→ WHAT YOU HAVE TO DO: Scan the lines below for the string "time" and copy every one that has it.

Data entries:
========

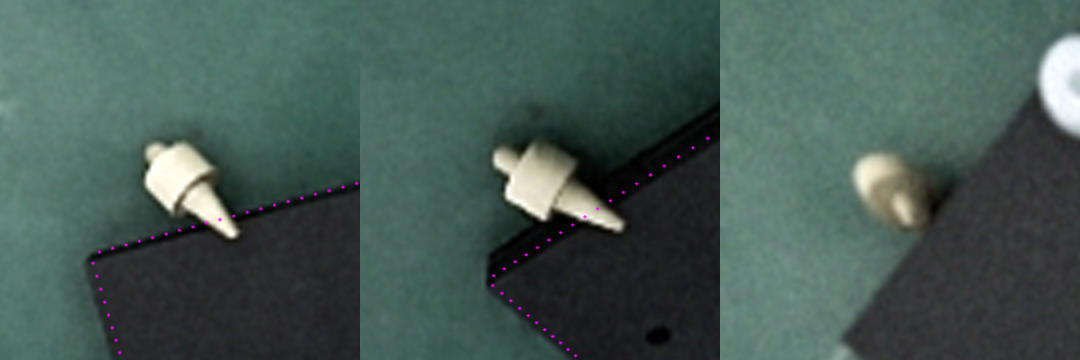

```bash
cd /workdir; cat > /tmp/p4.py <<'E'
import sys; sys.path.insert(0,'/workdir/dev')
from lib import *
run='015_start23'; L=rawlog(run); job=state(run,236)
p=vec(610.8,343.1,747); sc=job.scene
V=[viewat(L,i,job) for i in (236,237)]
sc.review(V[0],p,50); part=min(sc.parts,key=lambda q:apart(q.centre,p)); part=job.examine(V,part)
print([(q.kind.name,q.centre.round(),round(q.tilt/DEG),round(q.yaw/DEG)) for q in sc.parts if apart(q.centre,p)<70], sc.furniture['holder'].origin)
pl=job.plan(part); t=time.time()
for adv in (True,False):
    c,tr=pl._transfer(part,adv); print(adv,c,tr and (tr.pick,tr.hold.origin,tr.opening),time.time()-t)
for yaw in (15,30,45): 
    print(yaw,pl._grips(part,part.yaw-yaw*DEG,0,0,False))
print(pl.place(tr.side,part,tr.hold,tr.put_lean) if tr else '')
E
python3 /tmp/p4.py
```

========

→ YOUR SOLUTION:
pl=job.plan(part); t=time.time()
    c,tr=pl._transfer(part,adv); print(adv,c,tr and (tr.pick,tr.hold.origin,tr.opening),time.time()-t)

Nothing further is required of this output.